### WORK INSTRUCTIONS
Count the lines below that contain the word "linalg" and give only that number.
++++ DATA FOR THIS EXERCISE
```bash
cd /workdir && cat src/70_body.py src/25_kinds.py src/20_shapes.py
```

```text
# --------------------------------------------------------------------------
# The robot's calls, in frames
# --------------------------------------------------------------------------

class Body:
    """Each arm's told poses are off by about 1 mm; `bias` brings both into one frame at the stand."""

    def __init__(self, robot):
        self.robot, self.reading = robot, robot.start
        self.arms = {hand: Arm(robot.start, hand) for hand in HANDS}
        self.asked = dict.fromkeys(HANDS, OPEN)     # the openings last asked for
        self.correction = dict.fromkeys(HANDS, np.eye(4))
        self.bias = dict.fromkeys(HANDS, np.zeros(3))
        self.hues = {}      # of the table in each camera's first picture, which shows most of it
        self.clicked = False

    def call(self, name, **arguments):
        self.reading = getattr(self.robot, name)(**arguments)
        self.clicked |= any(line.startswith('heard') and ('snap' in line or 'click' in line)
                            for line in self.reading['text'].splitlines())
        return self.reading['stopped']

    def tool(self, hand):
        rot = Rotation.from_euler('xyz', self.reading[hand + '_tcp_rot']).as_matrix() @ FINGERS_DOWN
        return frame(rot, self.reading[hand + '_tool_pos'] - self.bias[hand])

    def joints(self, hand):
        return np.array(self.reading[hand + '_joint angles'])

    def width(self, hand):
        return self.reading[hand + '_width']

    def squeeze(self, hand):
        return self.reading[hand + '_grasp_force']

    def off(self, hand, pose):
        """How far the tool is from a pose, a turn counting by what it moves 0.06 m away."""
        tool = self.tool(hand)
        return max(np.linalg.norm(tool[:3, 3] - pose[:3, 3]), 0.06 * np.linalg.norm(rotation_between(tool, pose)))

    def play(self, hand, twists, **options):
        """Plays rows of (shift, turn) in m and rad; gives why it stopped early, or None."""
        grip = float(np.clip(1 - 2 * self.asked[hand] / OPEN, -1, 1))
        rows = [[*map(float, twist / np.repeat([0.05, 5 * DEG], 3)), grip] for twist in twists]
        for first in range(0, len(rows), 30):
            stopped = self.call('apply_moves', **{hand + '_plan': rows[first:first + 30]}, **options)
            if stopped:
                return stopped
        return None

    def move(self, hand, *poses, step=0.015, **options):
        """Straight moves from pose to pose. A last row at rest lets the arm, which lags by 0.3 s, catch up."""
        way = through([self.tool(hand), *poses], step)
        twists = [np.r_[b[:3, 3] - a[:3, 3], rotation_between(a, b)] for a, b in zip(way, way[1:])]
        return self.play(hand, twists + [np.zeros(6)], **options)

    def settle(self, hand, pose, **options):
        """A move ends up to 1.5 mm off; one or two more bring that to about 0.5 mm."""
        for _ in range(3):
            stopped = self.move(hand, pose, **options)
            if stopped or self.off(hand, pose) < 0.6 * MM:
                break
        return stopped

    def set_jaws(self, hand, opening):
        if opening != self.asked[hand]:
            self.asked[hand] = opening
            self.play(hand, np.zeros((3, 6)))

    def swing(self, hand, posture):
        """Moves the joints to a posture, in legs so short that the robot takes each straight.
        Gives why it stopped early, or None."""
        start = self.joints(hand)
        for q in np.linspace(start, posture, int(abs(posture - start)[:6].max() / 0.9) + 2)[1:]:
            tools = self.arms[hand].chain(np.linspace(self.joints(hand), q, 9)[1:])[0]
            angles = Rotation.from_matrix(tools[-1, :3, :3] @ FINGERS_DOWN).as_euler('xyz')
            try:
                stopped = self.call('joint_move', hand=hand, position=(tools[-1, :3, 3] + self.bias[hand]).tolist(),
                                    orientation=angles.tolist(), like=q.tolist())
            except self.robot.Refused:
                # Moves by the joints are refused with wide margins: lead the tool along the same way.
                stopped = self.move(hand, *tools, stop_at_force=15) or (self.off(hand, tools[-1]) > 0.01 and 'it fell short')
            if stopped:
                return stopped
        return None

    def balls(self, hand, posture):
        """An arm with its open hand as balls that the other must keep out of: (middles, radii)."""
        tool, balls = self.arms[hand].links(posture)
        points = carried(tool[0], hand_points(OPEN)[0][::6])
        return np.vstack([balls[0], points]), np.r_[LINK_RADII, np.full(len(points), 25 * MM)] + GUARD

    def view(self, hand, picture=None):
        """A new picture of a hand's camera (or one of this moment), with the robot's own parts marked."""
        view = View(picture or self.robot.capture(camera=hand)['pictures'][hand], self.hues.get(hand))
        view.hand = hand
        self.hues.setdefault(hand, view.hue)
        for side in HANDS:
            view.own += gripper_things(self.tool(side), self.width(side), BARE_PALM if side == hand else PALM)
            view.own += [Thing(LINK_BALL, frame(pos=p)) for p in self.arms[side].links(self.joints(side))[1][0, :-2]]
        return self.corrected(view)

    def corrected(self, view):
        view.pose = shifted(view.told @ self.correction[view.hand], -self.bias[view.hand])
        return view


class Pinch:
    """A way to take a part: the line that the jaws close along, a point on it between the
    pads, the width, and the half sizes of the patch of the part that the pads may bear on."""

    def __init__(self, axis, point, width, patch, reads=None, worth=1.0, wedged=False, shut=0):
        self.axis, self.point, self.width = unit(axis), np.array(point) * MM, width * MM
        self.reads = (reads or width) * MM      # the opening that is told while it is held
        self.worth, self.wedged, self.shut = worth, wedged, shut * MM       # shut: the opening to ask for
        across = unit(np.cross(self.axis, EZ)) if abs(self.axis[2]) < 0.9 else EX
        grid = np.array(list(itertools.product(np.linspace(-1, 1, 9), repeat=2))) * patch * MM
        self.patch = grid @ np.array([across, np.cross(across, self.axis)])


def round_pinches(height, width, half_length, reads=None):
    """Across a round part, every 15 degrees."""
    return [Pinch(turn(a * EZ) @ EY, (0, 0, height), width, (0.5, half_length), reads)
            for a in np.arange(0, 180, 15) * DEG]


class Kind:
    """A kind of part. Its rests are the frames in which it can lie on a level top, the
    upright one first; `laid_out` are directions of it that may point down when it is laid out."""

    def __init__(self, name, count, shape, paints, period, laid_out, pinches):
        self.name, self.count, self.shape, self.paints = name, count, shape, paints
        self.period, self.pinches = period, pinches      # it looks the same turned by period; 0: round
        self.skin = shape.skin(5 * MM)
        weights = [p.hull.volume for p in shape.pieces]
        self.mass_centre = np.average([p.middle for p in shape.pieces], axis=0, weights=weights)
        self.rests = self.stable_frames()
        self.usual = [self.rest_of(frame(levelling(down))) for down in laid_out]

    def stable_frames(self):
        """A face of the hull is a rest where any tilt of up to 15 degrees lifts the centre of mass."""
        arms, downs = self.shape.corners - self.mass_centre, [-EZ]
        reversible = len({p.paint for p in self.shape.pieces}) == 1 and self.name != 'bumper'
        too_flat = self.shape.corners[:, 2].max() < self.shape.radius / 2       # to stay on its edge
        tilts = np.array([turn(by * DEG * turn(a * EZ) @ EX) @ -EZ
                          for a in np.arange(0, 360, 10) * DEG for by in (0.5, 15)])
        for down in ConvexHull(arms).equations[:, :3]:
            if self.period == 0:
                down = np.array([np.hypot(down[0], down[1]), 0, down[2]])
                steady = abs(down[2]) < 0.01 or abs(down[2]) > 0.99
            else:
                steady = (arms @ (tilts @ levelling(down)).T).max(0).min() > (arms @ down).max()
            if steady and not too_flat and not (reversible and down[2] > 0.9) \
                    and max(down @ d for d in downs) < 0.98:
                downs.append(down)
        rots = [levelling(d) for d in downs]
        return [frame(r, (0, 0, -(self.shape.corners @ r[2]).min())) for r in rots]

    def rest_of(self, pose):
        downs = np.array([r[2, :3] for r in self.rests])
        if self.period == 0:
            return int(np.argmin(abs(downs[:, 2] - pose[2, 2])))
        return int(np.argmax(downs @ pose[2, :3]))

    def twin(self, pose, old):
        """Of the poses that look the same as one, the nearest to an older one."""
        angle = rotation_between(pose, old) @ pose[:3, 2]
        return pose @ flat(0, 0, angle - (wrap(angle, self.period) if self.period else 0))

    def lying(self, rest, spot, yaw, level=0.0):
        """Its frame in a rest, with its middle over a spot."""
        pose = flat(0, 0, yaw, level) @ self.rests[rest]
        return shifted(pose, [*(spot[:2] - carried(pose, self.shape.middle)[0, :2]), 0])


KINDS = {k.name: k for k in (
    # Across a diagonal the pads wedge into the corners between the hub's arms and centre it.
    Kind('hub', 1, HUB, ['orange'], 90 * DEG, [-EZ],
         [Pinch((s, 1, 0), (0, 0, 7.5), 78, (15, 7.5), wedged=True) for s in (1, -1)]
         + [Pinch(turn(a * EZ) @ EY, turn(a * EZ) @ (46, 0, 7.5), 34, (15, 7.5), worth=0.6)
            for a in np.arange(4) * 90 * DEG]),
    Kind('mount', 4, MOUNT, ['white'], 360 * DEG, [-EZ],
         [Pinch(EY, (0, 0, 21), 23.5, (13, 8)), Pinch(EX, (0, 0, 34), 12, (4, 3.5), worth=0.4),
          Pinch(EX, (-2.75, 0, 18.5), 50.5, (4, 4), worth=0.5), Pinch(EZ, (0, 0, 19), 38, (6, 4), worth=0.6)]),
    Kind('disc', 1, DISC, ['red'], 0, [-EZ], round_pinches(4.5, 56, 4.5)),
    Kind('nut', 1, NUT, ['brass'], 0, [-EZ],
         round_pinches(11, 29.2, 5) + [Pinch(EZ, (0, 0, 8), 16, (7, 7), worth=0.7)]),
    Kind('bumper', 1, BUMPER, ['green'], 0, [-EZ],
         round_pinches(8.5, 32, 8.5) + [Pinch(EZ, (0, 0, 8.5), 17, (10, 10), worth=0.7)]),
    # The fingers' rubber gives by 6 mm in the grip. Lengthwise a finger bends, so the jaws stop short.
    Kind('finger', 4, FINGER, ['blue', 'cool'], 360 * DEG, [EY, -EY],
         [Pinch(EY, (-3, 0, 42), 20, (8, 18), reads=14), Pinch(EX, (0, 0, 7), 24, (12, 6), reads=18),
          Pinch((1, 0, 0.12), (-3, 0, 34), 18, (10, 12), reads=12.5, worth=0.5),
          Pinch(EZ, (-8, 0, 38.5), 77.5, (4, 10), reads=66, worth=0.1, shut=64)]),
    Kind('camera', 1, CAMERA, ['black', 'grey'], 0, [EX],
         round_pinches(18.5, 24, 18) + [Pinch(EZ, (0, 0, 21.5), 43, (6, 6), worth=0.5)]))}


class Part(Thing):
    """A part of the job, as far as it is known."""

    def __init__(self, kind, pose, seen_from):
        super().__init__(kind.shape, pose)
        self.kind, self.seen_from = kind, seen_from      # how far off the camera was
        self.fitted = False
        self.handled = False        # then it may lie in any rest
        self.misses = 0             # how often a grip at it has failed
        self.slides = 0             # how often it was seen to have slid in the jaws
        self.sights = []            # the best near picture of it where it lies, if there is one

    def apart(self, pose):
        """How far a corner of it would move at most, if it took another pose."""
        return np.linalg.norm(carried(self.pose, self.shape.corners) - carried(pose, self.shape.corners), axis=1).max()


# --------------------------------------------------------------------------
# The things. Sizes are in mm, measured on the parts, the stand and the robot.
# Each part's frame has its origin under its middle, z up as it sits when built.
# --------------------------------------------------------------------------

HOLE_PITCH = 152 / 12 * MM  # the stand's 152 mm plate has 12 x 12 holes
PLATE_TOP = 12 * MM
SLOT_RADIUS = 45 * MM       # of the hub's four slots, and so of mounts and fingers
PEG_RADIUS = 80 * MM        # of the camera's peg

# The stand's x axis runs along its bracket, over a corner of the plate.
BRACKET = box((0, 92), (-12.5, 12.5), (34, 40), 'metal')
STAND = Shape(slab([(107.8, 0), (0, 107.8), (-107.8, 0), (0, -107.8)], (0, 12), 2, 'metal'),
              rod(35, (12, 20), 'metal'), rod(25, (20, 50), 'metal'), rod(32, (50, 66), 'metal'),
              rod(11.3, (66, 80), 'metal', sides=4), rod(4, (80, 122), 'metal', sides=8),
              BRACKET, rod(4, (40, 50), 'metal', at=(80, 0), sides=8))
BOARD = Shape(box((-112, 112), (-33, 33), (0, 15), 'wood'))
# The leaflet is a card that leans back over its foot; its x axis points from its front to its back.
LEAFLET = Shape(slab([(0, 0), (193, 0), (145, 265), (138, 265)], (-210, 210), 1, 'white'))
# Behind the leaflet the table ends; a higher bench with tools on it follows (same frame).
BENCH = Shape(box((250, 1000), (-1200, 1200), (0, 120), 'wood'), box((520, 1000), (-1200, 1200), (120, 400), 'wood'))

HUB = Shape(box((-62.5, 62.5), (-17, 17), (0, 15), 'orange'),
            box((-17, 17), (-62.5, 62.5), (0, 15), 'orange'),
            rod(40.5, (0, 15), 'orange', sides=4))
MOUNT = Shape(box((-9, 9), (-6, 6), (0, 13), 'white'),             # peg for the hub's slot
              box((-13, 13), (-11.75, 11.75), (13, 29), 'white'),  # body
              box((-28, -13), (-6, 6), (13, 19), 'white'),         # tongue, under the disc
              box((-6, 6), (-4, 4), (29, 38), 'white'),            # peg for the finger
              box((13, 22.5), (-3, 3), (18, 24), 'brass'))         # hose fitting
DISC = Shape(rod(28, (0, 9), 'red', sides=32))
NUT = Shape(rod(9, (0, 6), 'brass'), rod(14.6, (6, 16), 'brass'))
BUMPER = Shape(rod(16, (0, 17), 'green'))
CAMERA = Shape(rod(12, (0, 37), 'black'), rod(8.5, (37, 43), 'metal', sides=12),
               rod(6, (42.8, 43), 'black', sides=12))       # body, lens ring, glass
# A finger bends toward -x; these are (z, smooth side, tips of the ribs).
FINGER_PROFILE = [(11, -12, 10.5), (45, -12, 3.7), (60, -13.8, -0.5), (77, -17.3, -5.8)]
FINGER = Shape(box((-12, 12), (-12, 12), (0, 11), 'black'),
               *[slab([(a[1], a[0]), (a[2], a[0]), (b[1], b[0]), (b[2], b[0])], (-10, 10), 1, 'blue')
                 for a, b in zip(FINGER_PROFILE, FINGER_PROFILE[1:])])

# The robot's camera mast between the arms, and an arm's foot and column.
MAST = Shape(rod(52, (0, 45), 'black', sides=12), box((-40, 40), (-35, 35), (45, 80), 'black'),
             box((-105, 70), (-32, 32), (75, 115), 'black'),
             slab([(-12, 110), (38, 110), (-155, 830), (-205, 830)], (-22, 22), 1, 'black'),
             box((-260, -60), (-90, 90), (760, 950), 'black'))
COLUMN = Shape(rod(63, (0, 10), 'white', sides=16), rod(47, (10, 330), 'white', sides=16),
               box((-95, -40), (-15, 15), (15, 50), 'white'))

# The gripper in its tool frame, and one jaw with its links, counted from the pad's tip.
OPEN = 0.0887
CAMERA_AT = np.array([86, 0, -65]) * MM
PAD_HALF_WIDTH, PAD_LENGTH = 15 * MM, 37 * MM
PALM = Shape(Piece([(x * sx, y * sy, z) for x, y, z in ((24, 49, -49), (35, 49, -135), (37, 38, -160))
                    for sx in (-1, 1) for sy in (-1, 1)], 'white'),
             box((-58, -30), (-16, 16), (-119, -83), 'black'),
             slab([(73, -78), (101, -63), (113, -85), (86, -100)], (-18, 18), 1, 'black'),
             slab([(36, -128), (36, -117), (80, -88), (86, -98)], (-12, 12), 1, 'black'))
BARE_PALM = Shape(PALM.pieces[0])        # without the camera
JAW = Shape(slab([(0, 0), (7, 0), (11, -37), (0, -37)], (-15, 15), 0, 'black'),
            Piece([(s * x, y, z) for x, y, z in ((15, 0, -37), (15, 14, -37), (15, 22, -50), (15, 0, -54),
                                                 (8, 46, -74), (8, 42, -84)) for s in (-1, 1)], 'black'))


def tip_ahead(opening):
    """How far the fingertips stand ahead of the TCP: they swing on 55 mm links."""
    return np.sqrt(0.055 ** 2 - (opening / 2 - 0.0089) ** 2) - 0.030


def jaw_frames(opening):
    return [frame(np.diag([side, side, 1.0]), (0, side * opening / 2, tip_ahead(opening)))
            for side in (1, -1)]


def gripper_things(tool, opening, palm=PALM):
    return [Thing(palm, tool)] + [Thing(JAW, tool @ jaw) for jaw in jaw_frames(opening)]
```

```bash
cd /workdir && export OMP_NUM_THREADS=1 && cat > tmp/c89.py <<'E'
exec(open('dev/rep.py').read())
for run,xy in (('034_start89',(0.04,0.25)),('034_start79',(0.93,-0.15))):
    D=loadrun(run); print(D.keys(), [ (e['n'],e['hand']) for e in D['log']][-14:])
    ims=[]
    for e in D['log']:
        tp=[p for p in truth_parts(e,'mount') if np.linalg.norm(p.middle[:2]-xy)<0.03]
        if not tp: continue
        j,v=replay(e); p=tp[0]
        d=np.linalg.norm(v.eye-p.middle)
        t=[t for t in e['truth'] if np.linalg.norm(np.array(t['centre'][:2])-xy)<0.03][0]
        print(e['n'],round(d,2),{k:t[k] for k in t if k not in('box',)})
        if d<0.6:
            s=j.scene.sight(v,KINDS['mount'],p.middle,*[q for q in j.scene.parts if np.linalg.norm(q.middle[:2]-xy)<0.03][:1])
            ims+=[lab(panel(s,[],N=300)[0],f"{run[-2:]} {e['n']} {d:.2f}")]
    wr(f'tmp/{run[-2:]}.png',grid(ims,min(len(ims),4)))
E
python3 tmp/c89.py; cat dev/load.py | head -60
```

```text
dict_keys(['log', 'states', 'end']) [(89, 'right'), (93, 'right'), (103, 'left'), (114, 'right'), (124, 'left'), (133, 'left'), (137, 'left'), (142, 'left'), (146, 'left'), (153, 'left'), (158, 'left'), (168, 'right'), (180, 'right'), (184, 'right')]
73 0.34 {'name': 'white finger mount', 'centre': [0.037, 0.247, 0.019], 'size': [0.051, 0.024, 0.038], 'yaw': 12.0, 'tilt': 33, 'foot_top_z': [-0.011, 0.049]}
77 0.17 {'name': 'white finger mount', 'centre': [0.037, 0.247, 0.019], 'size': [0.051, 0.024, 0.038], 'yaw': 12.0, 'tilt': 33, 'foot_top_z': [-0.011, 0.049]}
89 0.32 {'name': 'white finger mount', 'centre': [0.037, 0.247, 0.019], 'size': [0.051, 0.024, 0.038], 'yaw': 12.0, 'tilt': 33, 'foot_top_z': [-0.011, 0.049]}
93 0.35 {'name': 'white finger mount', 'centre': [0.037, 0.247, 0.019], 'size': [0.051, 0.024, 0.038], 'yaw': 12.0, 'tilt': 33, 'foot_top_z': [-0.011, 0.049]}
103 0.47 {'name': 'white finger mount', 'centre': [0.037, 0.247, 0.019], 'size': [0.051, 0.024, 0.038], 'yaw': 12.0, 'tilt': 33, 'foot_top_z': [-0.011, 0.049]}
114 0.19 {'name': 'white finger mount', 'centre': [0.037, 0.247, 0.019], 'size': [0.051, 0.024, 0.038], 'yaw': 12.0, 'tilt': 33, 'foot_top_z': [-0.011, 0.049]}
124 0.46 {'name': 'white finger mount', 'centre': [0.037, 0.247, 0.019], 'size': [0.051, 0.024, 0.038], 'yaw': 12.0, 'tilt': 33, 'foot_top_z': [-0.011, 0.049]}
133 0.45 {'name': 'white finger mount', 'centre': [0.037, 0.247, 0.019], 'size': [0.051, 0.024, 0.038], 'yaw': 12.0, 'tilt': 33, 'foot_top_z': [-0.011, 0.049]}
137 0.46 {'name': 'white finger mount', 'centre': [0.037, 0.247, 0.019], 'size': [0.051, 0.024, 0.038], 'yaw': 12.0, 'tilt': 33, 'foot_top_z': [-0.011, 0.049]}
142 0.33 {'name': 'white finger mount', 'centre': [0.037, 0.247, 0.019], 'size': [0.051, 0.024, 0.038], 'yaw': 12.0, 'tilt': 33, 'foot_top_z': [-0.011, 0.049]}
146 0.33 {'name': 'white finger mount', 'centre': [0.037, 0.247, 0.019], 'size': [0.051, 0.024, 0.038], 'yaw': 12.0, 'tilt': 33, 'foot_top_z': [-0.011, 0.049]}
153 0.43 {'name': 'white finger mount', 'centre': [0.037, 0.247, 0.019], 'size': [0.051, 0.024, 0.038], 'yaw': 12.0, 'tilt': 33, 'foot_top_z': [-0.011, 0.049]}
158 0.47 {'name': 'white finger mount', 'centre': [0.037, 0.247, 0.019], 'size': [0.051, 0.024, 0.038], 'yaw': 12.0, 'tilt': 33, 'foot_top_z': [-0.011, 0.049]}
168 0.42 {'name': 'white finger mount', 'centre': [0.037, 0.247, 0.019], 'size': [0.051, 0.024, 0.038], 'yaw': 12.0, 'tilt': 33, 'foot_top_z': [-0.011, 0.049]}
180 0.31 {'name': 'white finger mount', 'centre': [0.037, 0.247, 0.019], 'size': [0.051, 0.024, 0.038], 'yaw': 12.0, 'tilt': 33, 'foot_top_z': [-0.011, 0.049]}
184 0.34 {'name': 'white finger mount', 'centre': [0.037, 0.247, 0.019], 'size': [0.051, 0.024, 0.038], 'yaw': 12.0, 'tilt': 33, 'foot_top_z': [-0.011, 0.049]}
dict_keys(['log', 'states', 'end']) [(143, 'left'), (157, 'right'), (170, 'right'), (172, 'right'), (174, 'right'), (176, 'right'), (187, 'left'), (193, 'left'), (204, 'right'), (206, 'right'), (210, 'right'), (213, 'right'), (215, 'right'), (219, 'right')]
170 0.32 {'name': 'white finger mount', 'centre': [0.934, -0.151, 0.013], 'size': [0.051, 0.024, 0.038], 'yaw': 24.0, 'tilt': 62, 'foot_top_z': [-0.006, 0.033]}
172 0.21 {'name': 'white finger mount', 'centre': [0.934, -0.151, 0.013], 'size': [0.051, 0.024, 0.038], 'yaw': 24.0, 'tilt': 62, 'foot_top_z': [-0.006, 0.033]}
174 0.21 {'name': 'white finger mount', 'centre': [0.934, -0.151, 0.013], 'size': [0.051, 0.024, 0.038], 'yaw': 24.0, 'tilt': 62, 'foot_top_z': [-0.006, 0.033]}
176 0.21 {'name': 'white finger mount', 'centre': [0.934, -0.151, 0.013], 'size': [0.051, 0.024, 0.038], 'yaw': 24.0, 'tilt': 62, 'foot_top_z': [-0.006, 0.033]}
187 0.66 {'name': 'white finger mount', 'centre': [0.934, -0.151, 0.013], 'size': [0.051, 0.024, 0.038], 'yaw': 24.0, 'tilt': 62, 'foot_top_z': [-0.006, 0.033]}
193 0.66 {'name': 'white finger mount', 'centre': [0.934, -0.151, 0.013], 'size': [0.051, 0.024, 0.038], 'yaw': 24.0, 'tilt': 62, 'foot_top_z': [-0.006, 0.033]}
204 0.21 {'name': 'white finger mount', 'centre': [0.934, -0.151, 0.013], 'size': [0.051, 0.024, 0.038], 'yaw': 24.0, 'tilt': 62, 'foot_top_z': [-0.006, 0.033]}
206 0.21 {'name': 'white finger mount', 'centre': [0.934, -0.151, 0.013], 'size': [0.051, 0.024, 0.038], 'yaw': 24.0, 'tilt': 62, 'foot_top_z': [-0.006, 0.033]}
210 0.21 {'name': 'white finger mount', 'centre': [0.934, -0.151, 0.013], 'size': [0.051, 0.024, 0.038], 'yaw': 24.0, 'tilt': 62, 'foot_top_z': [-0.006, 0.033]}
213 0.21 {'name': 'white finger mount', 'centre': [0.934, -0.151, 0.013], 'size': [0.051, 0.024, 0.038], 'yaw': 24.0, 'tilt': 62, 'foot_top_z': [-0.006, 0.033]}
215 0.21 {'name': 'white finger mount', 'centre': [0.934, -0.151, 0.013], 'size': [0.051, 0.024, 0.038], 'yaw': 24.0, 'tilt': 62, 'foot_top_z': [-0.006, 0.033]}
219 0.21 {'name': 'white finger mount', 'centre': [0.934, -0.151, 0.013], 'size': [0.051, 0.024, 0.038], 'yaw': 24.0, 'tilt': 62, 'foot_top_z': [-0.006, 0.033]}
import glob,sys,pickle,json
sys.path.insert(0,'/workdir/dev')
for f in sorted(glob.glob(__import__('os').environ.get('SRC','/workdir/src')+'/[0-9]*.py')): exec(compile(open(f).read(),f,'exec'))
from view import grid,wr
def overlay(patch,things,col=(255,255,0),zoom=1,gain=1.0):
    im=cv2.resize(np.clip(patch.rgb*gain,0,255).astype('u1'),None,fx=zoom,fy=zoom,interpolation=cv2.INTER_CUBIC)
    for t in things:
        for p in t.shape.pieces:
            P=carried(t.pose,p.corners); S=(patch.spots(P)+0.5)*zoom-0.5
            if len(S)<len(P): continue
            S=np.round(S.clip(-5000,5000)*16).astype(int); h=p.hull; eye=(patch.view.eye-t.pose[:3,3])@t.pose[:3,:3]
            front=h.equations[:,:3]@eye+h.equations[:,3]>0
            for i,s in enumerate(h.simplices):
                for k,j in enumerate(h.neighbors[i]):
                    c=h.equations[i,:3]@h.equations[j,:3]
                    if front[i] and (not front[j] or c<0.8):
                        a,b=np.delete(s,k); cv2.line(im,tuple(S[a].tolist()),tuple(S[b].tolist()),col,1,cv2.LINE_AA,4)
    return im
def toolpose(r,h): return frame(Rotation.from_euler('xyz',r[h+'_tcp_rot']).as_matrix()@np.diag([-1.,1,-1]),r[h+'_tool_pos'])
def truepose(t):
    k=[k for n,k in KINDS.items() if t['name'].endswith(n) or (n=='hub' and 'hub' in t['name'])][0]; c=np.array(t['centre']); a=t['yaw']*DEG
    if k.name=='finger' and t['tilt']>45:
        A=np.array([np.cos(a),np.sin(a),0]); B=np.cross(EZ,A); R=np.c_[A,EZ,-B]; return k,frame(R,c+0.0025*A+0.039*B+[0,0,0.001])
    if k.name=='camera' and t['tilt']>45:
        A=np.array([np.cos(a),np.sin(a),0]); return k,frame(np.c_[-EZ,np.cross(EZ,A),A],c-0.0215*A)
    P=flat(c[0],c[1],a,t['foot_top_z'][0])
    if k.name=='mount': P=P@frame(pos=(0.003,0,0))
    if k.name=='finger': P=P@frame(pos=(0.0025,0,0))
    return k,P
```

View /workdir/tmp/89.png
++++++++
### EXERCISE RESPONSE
6